COCHRAN, Distript Judge.

I feel constrained to dissent from the majority opinion of the court.

Certainly the step-up in rate of tax as compared with that in volume of sales may be so great as to be arbitrary and unreasonable. It seems to me that such is the case here. The tax imposed for sales amounting to $400,000 is $200, and for those amounting to $1,000,000 plus is $10,000. The percentage of step-up in volume was 250—in tax imposed 5,000 per cent, or twenty times as much.

In the case of City of Newport v. Frankel, 192 Ky. 408, 233 S. W. 884, it was held that a city ordinance providing that a moving picture theater charging an admission fee of 15 cents should pay an annual tax of $450, and one charging 20 cents, $5,000 was arbitrary and unreasonable. The step-up in volume was 33% per cent, and in tax 1,000 per cent, or thirty times as much. I am unable to make out that legislation providing a step-up in tax twenty times as much as- the step-up in volume is so much less than that providing thirty times as to remove it from being arbitrary and unreasonable. Difference in business may make this decision inapt.

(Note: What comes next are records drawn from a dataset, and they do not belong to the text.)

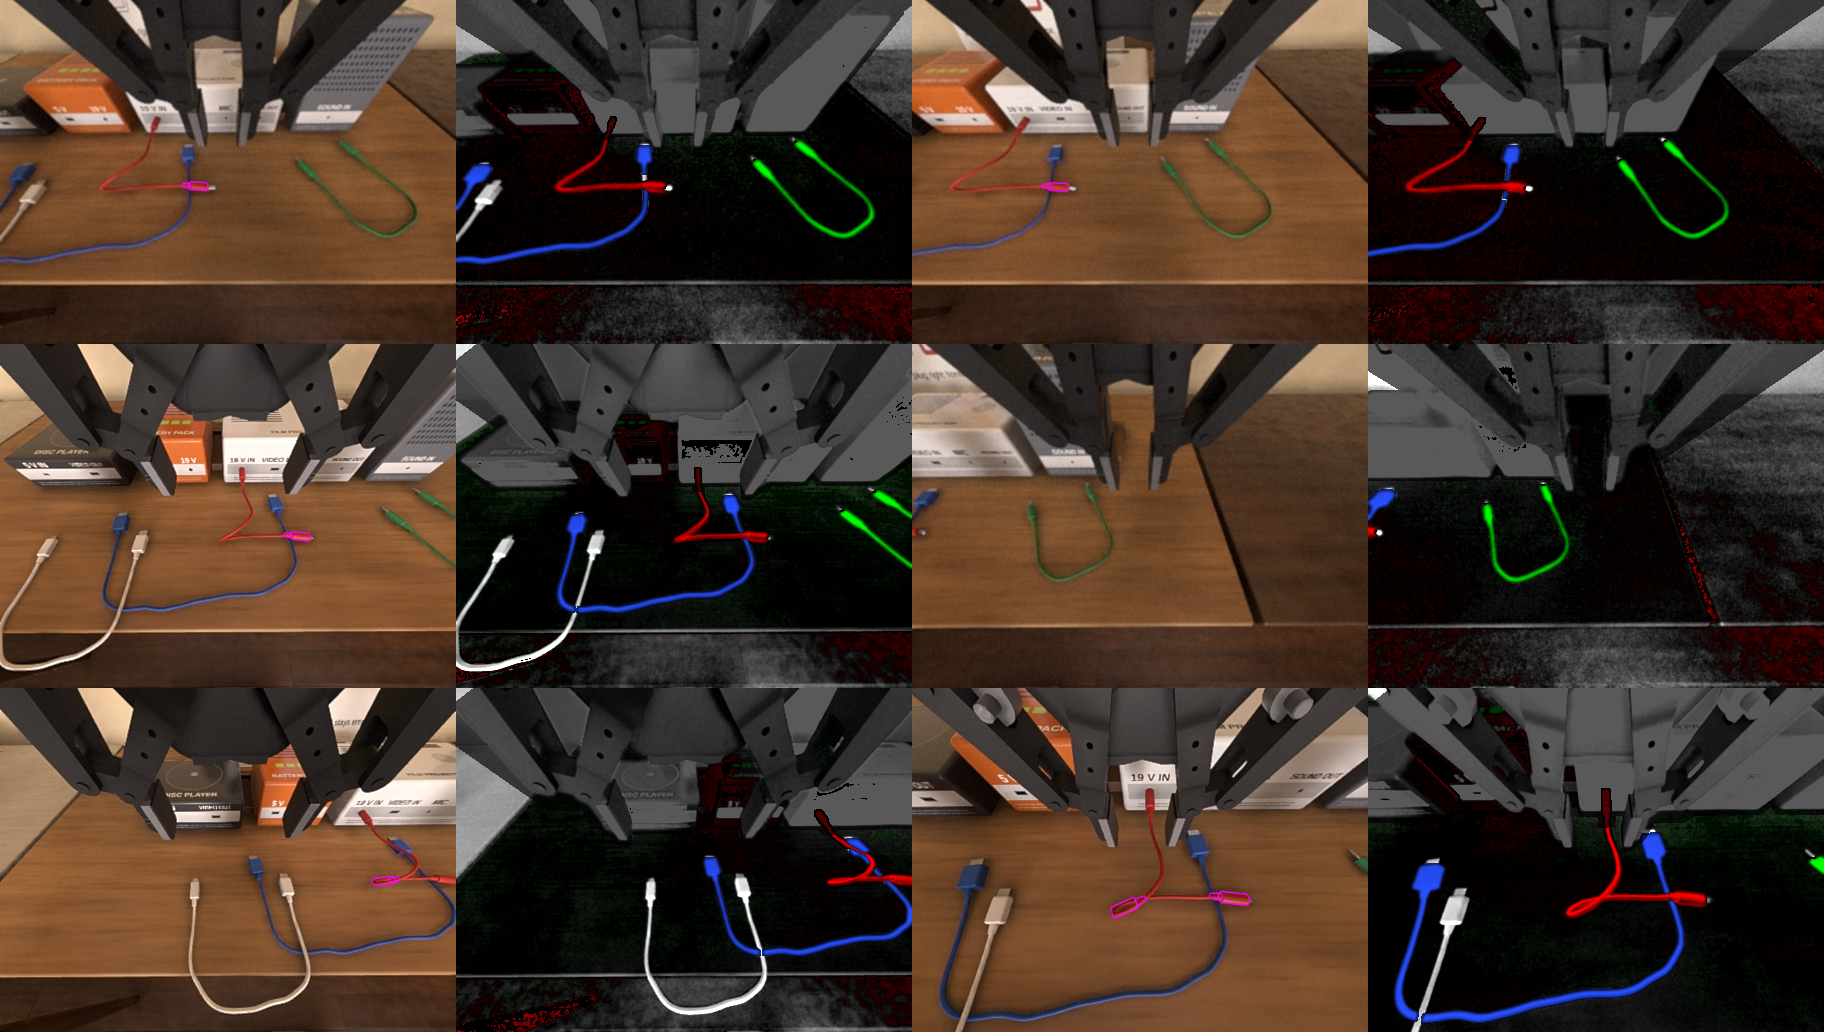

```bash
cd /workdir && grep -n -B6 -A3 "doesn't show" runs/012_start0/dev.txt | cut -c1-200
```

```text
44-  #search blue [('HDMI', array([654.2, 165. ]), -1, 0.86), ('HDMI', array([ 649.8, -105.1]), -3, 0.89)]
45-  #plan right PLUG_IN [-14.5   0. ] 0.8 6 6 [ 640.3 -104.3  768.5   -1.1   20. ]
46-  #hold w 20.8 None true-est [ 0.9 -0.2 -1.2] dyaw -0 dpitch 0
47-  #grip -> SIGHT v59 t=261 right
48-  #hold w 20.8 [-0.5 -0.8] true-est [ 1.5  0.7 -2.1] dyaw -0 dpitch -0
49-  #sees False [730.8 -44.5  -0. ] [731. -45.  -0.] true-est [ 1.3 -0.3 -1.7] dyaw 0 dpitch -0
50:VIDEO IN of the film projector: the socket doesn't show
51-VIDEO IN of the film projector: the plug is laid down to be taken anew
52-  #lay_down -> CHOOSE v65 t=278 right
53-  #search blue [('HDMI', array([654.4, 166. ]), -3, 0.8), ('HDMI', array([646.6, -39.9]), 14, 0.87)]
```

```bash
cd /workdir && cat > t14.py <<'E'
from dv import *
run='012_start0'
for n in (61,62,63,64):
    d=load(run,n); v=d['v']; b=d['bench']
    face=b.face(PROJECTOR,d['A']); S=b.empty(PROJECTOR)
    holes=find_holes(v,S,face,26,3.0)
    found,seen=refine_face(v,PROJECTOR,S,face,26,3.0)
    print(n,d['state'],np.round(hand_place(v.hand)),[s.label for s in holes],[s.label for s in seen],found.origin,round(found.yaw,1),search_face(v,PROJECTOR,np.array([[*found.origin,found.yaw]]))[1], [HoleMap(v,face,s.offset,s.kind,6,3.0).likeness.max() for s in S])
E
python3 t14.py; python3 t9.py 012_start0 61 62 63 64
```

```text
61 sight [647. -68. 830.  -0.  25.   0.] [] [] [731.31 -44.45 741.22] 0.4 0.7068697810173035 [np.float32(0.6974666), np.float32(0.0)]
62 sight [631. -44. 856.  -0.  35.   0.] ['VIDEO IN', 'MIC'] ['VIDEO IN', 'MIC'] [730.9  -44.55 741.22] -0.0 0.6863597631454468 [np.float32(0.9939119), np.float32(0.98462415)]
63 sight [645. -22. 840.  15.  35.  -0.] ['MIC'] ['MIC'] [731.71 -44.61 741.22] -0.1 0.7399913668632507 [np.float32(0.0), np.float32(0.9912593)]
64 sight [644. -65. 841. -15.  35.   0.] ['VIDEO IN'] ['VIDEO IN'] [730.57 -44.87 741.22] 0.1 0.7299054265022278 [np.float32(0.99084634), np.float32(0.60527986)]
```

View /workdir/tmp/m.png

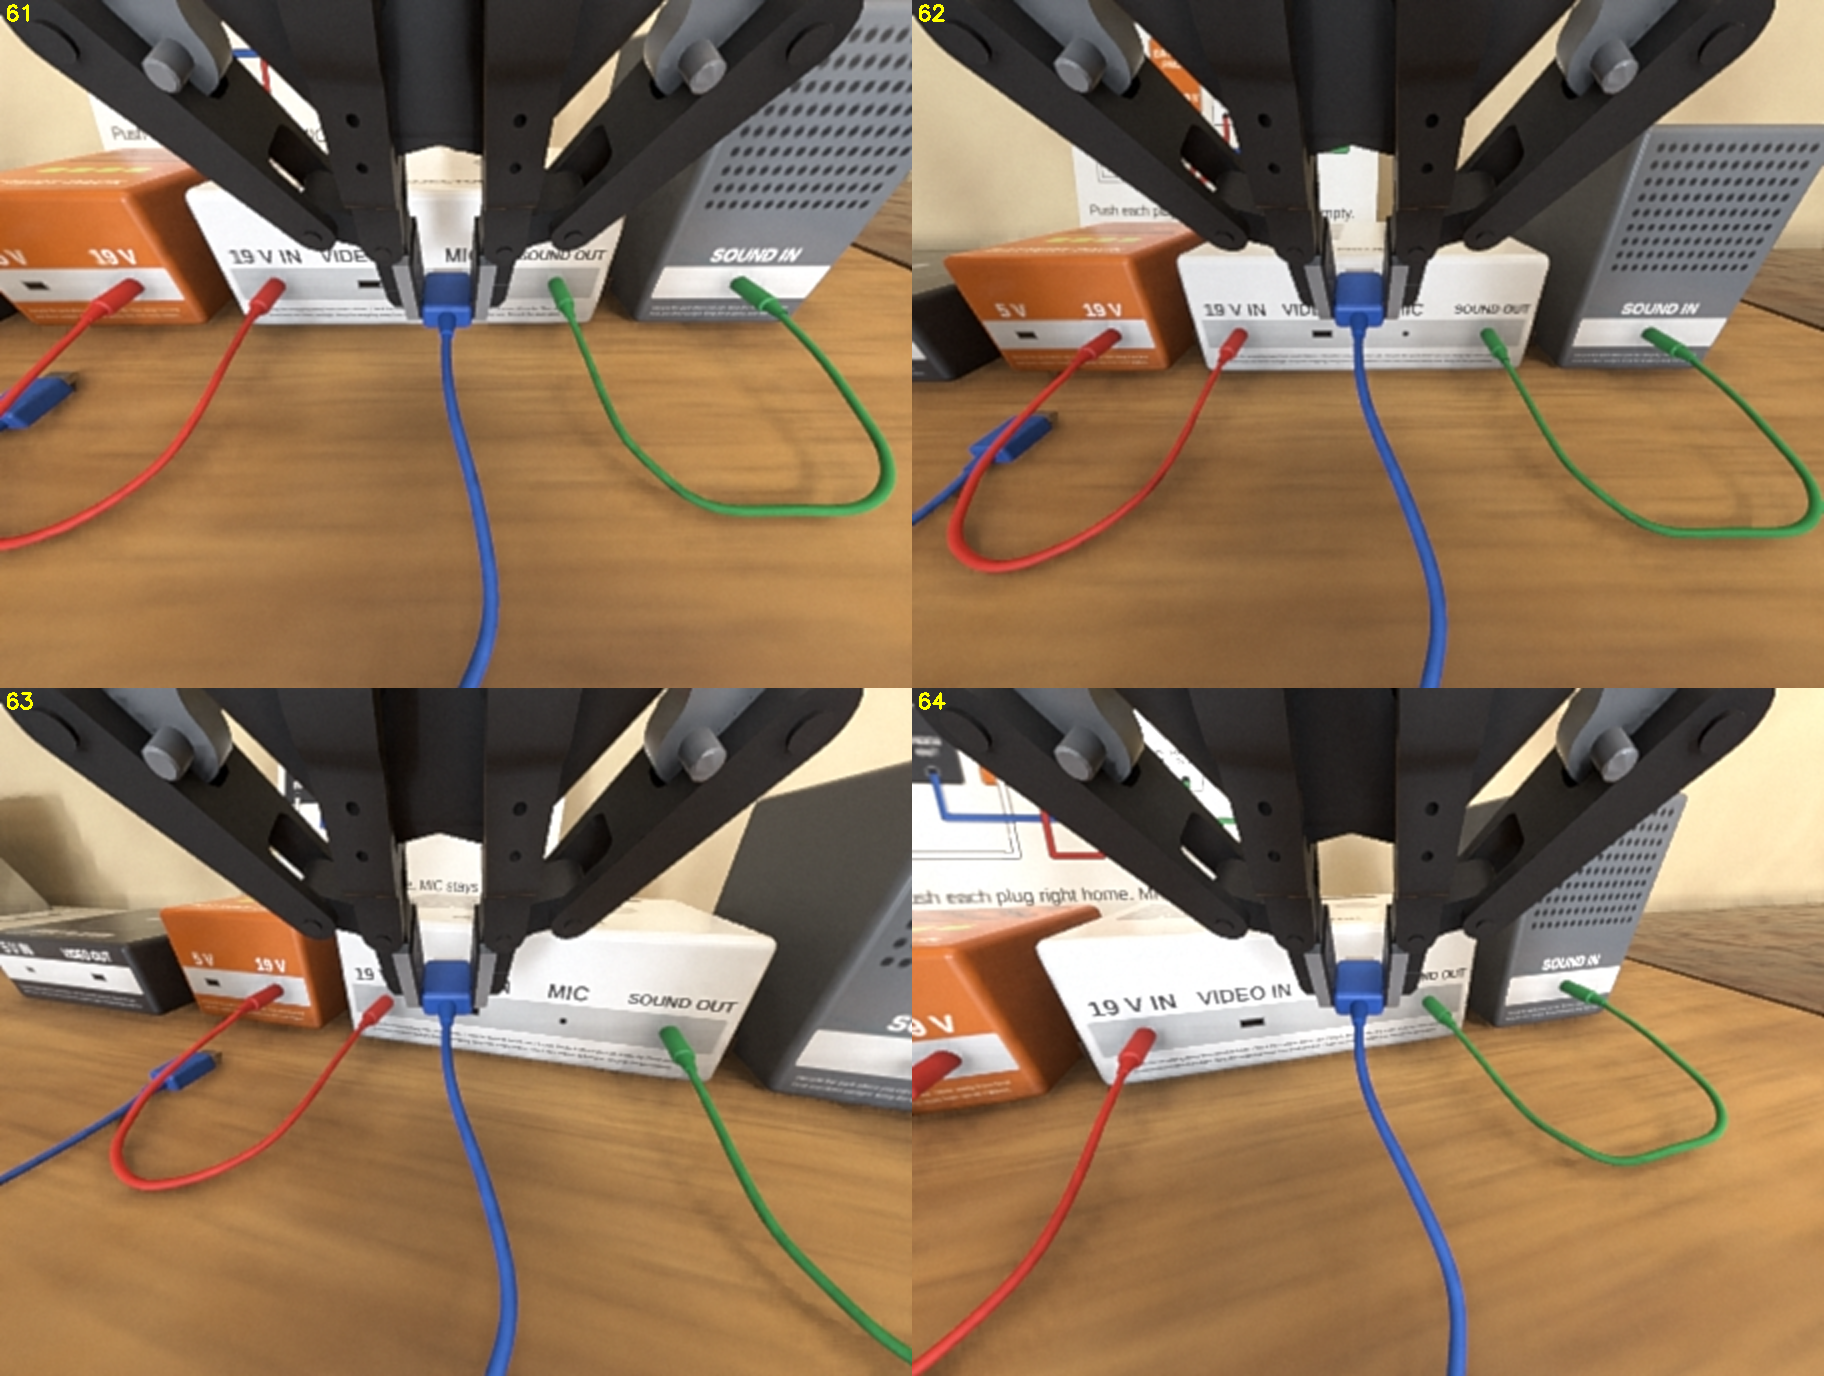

The classification which the act makes seems to me arbitrary and unreasonable on another ground. There are four distinct classes of retailers, singly operated units, department stores, chain stores, and mail order houses. Their points of difference are many. The chain store has many features and advantages which definitely distinguish it from the singly operated unit. The same is true as to a department store. That such is the ease was recognized and held in State Board of Tax Com’rs v. Jackson, 283 U. S. 527, 51 S. Ct. 540, 75 L. Ed. 1248, 73 A. L. R. 1464. It was emphasized in Liggett Co. v. Lee, 288 U. S. 517, 53 S. Ct. 481, 77 L. Ed. 929, 85 A. L. R. 699.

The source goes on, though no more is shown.